Лешка вдруг «спохватился», изобразил испуг и смятение, как бы трезвея.
— Ладно, Володька, забудь… Брось, забудь, говорю! Так я, спьяну, — забормотал Лешка.
— Постой, — охладился Клыков. — Погоди, давай руку-то добинтую, чего ты вырвал конец бинта?
— Володька, ты слушай, забудь! — протянув ему руку, молил Любавин. — Если слух пойдет раньше времени, знаешь, мне будет что? Два столба с перекладиной… Ты смотри, Володька! Ты сам раздразнил меня, понимаешь? Володька!..
Клыков молча скрепил бинт булавкой.
— Володька, слышишь? — умоляюще повторил Любавин.
— Ну, слышу — и все! Все понял. Молчу. Чего еще надо? Иди! На перевязку — во вторник! — сердито сказал Клыков.
Через несколько минут Клыков вызвал Варакина из барака и, прогуливаясь, рассказал ему о разговоре с Лешкой.
— А не ловушка ли тут какая? — высказался Варакин.
— Я и сам задумался, — сказал Клыков. — Да ведь что ему? Меня проверять? Он и так меня знает!
— А может, ему приказали врачей проверить? — заподозрил Варакин.
— Тогда ни к чему бы ему болтать, Михаил Степаныч! — сказал Володя. — Да нет, просто он сгоряча проболтался и сам не рад. Испугался и чуть не плачет: не говори никому, мол, мне виселица за это…
Варакин задумался.
— Н-да! История!.. Прежде всего надо, конечно, об этом знать Бороде, — сказал он. — Ведь сегодня уж в ТБЦ не попасть!..

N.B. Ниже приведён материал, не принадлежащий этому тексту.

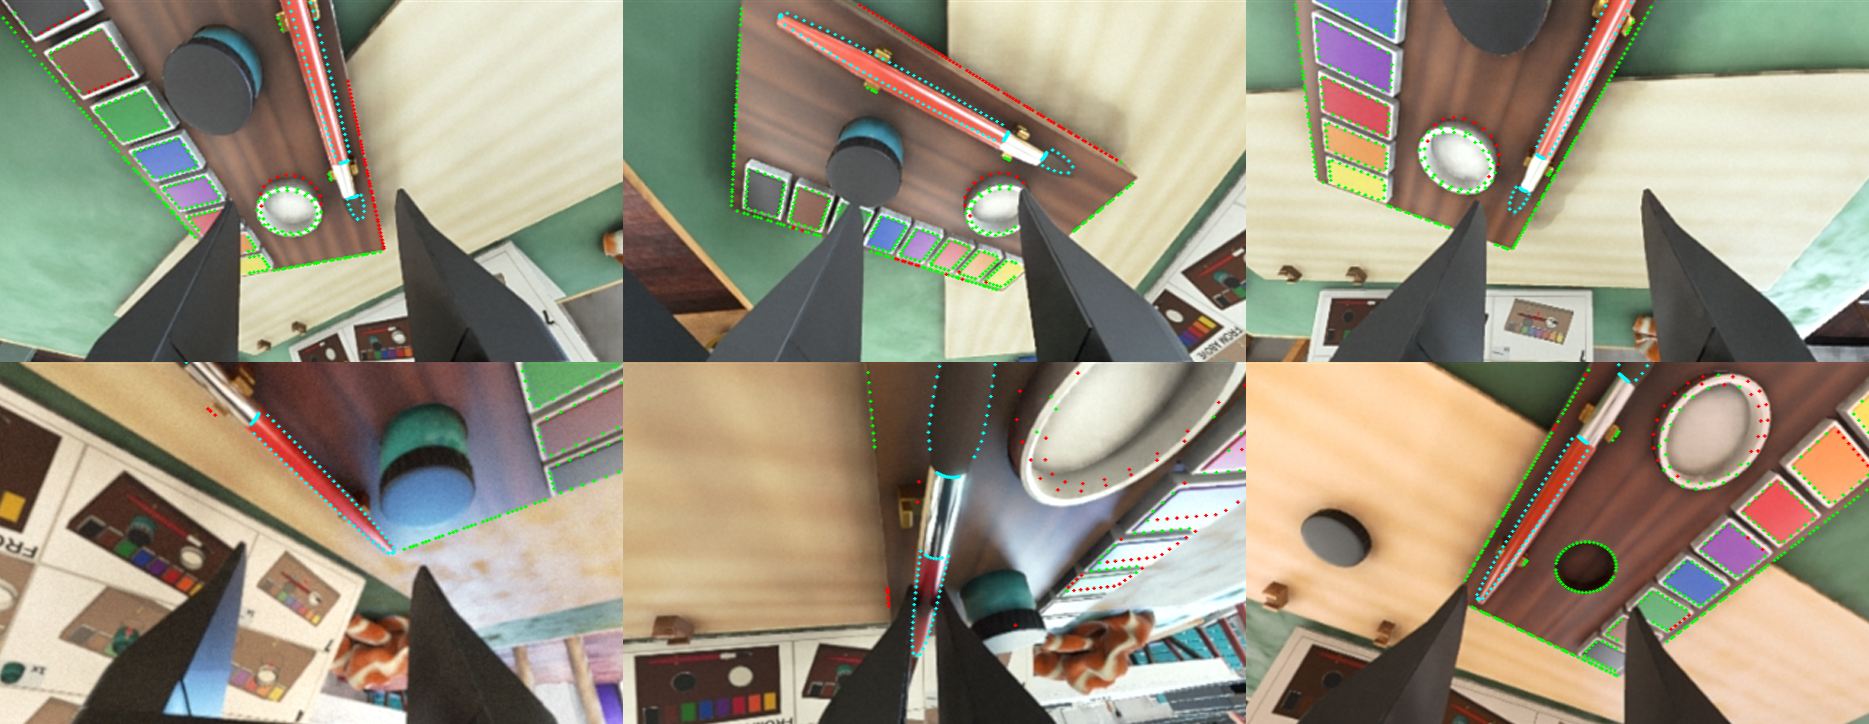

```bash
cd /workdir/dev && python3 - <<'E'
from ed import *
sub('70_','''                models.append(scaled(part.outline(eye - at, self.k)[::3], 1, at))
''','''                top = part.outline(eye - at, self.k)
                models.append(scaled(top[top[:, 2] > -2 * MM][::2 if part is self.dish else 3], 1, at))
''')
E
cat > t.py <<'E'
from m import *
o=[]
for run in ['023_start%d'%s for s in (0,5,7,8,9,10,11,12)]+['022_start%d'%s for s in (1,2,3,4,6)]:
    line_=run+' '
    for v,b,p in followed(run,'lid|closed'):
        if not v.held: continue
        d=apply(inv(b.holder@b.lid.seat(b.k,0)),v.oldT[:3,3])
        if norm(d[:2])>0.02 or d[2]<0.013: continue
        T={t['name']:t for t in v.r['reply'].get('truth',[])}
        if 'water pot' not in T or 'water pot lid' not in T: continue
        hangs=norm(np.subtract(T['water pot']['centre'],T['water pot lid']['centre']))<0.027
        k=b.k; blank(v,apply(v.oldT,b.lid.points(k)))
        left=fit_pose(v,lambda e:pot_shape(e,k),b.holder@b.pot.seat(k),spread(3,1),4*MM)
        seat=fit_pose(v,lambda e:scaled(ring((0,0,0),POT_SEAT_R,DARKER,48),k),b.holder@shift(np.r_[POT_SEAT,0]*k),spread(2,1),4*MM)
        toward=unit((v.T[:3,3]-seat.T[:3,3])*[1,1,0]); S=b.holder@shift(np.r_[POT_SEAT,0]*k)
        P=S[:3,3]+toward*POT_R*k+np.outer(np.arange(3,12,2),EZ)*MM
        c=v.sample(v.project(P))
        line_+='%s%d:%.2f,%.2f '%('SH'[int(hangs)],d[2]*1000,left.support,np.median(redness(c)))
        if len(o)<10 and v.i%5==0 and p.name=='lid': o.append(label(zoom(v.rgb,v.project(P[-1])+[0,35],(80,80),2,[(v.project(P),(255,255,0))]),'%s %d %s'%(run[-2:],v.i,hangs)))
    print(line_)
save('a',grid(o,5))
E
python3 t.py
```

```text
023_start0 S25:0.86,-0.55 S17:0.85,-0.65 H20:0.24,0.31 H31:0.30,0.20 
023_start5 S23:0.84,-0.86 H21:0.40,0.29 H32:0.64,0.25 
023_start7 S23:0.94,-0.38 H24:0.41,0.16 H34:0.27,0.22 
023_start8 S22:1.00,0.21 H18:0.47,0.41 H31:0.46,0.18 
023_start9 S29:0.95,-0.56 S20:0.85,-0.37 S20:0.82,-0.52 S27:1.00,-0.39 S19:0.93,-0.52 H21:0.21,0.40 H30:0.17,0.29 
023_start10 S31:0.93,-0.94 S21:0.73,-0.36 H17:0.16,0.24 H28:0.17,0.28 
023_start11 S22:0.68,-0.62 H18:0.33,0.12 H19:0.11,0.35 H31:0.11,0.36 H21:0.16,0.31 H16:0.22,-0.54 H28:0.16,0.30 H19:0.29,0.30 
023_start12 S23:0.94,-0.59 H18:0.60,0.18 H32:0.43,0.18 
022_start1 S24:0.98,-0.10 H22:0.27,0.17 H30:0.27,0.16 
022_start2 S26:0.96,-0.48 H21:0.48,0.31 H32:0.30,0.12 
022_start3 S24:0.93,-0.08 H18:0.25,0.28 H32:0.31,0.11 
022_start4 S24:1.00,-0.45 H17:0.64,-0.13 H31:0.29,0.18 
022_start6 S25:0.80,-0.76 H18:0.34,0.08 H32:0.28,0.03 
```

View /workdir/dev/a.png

И Варакин поспешил сообщить о заявлении «освободителей» Кумову.
Важность сообщения требовала немедленного вмешательства, но проникнуть сейчас из хирургии в ТБЦ было немыслимо. В воскресный вечер могли пройти туда только Митька Шиков да Лешка Любавин. Не их же было просить!.. Особые опасения вызвали названные Любавиным имена Хмары и Луцкиса. Это были особые «туберкулезники»…
Пленные летчики Петро Хмара и Ян Луцкис были пойманы уже в третьем побеге. У них теперь был прямой адрес — концлагерь.